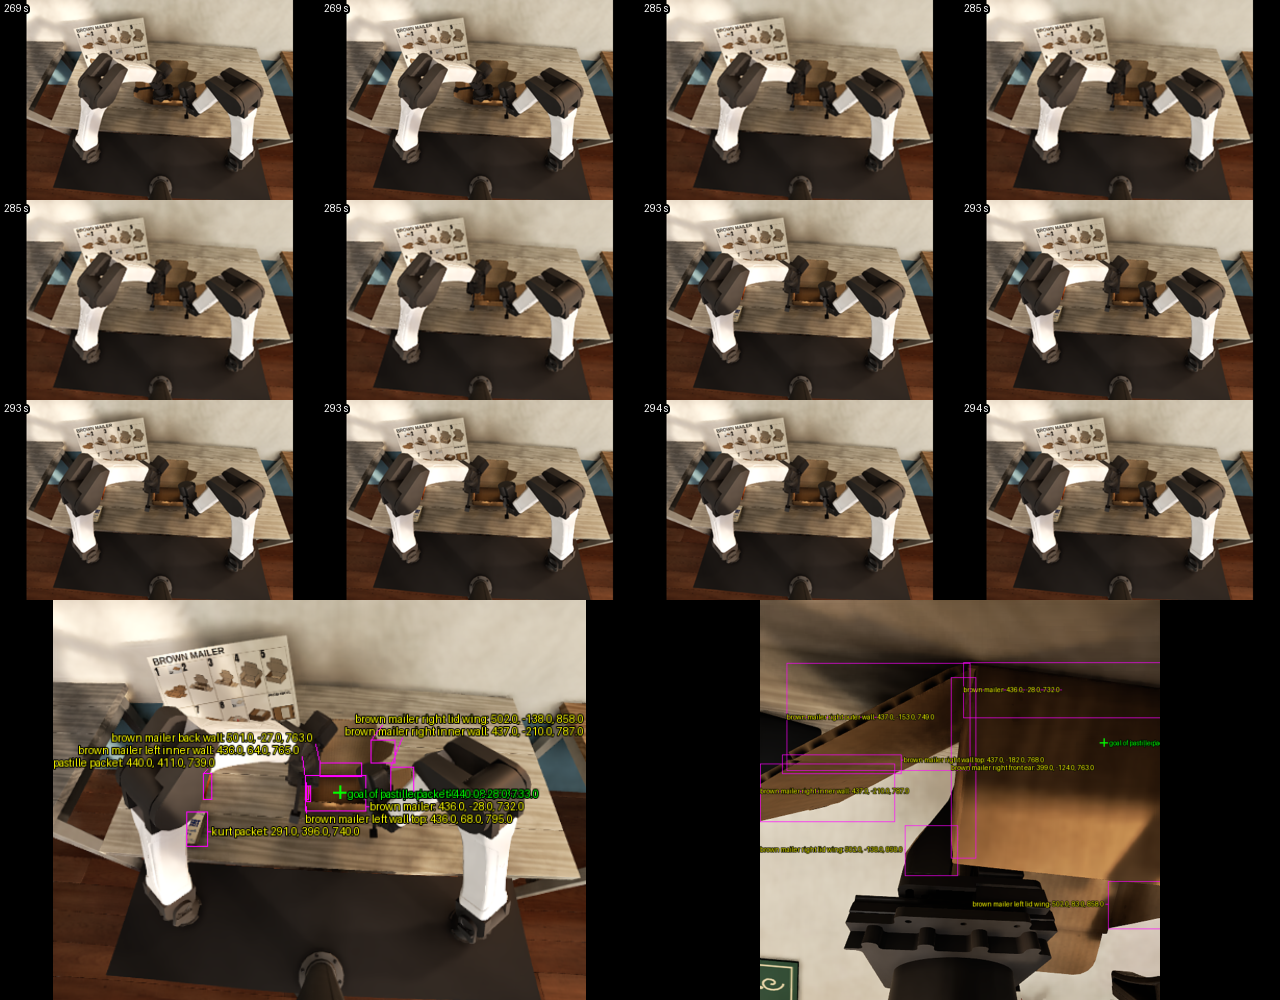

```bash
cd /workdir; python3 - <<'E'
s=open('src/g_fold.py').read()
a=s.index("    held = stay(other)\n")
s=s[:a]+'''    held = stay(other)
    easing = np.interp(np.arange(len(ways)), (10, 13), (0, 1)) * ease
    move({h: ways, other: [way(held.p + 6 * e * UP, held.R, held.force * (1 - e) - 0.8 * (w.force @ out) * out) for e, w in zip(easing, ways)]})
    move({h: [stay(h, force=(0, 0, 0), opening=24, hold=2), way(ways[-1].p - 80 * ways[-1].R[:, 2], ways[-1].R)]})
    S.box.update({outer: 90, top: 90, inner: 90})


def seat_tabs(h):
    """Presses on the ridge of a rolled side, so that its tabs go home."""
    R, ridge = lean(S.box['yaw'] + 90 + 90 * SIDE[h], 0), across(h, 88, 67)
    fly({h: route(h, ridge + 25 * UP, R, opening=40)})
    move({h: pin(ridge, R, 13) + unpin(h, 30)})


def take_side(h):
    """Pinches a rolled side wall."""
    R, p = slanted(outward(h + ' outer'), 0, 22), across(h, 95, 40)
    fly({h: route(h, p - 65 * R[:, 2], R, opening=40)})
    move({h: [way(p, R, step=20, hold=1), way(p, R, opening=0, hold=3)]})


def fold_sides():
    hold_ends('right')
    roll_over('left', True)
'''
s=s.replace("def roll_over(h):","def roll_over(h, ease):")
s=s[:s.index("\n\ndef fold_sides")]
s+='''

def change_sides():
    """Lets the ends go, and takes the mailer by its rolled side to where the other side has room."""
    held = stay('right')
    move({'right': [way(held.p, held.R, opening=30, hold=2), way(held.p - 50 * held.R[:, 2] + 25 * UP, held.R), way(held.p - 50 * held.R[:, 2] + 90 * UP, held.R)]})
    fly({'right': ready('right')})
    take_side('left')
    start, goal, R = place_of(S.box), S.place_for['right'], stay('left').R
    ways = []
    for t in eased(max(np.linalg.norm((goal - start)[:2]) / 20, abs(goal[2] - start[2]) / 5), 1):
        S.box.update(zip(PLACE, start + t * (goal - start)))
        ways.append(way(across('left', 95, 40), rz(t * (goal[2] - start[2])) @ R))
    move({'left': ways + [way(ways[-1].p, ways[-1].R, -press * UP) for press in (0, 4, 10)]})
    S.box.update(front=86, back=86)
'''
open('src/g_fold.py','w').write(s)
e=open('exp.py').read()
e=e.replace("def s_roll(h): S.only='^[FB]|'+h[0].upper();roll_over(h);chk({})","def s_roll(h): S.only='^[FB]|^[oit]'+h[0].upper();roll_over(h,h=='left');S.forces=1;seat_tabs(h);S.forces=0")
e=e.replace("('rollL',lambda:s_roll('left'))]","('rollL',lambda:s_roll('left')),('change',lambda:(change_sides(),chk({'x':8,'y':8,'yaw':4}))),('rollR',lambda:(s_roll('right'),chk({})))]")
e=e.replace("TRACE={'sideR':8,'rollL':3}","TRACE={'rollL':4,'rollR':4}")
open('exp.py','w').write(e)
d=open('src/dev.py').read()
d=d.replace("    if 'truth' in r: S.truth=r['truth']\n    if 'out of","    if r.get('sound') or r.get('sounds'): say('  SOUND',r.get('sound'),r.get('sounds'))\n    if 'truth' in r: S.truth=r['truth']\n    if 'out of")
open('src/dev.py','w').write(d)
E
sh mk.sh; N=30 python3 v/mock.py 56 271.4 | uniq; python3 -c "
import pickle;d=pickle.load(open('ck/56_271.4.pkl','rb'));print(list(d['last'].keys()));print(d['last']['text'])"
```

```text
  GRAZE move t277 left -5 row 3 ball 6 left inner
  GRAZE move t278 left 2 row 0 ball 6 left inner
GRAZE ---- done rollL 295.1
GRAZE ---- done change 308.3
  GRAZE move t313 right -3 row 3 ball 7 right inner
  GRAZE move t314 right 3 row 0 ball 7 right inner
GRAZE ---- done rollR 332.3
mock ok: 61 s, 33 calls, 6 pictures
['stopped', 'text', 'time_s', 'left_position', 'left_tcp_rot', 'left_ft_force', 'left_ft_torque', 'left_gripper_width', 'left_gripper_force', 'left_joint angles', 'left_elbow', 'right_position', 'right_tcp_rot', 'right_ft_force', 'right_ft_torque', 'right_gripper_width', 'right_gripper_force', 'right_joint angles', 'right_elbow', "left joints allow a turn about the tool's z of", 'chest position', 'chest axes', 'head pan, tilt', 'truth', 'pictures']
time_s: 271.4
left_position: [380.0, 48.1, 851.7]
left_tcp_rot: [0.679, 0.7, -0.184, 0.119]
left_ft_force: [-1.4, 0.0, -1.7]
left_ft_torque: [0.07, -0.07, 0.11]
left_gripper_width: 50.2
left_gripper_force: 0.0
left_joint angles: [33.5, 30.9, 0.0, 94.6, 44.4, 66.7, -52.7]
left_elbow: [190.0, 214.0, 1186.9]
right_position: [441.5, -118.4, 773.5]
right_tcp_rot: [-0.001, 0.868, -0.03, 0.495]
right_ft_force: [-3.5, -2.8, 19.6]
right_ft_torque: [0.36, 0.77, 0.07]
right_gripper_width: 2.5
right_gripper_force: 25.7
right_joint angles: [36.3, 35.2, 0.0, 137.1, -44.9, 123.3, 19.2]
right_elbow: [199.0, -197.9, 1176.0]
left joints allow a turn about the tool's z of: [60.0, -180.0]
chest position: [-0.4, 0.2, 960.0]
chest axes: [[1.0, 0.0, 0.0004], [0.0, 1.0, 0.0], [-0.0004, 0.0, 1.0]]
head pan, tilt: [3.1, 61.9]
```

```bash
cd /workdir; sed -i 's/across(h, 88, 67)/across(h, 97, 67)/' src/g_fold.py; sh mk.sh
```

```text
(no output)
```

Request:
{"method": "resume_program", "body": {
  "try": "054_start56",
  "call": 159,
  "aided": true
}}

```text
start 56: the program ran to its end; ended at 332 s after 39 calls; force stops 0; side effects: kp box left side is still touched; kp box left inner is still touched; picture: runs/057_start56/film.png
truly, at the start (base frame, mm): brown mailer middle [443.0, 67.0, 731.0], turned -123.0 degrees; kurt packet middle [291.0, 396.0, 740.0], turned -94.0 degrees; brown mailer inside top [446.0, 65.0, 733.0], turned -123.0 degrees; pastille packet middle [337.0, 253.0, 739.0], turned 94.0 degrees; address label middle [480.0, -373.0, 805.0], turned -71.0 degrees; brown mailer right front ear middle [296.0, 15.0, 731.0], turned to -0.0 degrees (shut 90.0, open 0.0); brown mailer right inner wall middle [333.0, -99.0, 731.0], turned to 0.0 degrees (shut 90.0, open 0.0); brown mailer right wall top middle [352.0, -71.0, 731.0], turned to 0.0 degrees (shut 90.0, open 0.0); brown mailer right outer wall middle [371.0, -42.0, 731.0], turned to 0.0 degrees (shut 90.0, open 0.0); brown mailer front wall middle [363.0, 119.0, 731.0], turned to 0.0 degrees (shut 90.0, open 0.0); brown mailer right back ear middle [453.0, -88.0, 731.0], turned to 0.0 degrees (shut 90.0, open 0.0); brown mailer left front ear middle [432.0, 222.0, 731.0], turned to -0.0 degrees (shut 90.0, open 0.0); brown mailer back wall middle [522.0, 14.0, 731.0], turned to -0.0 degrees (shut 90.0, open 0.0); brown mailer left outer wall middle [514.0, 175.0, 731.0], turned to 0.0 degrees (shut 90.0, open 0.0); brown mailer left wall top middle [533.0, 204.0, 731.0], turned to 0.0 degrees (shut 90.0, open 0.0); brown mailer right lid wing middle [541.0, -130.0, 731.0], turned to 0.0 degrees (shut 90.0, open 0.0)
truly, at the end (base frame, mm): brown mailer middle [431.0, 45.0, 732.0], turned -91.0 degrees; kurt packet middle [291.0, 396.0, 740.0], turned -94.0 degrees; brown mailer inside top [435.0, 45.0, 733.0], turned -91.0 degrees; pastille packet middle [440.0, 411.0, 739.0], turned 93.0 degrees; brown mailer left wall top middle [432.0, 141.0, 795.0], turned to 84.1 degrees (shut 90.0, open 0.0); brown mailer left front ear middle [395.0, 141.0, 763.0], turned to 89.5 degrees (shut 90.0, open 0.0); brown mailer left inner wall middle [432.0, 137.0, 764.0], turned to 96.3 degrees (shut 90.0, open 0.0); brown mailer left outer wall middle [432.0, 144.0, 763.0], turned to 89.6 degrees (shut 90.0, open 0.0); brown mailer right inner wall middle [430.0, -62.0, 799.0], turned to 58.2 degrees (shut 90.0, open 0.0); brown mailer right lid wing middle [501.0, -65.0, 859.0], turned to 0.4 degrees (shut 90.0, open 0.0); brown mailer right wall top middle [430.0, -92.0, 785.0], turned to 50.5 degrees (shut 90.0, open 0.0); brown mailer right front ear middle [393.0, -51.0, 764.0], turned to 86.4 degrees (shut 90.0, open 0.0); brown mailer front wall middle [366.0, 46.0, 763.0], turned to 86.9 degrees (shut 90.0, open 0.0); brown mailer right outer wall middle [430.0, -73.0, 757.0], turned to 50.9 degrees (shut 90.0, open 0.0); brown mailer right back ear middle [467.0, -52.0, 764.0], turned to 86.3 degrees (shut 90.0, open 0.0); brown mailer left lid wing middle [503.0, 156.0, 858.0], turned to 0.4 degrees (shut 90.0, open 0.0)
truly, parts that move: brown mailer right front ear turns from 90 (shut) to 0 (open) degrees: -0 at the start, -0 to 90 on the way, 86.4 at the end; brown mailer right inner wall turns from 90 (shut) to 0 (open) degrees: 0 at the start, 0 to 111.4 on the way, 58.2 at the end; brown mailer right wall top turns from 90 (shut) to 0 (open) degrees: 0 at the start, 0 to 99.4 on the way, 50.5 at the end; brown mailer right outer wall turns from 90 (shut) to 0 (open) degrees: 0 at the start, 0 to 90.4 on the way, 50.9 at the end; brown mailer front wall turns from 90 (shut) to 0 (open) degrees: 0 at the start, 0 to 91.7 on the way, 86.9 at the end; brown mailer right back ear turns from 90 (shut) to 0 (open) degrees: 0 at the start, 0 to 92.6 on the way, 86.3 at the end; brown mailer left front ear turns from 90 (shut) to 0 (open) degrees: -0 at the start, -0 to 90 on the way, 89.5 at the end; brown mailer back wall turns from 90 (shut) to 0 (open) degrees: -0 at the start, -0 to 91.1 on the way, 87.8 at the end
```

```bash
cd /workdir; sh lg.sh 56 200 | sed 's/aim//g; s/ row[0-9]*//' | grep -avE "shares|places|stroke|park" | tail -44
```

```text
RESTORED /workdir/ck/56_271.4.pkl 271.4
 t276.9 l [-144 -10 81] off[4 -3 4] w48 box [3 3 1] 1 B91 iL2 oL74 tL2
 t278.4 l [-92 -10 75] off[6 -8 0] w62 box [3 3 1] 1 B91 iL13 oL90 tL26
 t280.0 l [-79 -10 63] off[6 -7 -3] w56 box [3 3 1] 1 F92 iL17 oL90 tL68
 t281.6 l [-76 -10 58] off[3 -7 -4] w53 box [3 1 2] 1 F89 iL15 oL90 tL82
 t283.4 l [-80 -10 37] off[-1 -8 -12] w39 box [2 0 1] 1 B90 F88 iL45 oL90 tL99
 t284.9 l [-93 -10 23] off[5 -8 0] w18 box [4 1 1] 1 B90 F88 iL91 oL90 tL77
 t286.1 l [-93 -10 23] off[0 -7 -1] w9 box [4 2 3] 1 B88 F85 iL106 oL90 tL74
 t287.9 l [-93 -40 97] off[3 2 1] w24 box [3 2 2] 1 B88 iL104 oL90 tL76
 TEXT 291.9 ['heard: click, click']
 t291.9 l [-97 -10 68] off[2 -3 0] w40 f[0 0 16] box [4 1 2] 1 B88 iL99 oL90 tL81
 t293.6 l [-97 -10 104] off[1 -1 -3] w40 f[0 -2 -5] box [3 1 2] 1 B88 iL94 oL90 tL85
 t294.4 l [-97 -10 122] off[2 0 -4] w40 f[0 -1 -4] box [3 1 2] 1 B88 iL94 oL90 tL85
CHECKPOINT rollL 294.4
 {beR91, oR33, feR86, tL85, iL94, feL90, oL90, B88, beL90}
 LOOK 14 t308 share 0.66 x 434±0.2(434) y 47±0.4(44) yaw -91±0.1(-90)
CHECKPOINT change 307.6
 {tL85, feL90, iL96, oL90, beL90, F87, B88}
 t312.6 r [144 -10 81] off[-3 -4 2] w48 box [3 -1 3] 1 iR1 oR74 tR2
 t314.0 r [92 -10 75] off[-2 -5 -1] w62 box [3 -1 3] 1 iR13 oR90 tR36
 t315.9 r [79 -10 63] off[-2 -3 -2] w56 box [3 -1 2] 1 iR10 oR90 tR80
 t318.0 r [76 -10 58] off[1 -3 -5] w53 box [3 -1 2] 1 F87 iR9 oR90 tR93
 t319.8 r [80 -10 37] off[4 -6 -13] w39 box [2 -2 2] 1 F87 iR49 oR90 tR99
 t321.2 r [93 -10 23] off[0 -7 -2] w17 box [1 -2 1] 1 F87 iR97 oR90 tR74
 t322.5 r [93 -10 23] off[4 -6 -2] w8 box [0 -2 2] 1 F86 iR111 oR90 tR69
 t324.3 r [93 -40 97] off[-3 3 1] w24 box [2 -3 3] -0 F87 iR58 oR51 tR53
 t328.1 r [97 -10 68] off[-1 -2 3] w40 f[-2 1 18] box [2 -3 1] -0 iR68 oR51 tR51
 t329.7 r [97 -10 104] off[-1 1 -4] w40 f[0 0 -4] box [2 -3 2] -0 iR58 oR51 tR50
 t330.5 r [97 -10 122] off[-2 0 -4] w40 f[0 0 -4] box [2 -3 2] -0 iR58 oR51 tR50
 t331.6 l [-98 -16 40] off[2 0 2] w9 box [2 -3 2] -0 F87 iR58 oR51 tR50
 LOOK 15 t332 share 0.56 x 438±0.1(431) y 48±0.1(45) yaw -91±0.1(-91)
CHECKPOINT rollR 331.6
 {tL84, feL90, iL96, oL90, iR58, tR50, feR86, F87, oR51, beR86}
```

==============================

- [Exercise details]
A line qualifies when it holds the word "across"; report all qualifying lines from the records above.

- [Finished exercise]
    R, ridge = lean(S.box['yaw'] + 90 + 90 * SIDE[h], 0), across(h, 88, 67)
    R, p = slanted(outward(h + ' outer'), 0, 22), across(h, 95, 40)
        ways.append(way(across('left', 95, 40), rz(t * (goal[2] - start[2])) @ R))
cd /workdir; sed -i 's/across(h, 88, 67)/across(h, 97, 67)/' src/g_fold.py; sh mk.sh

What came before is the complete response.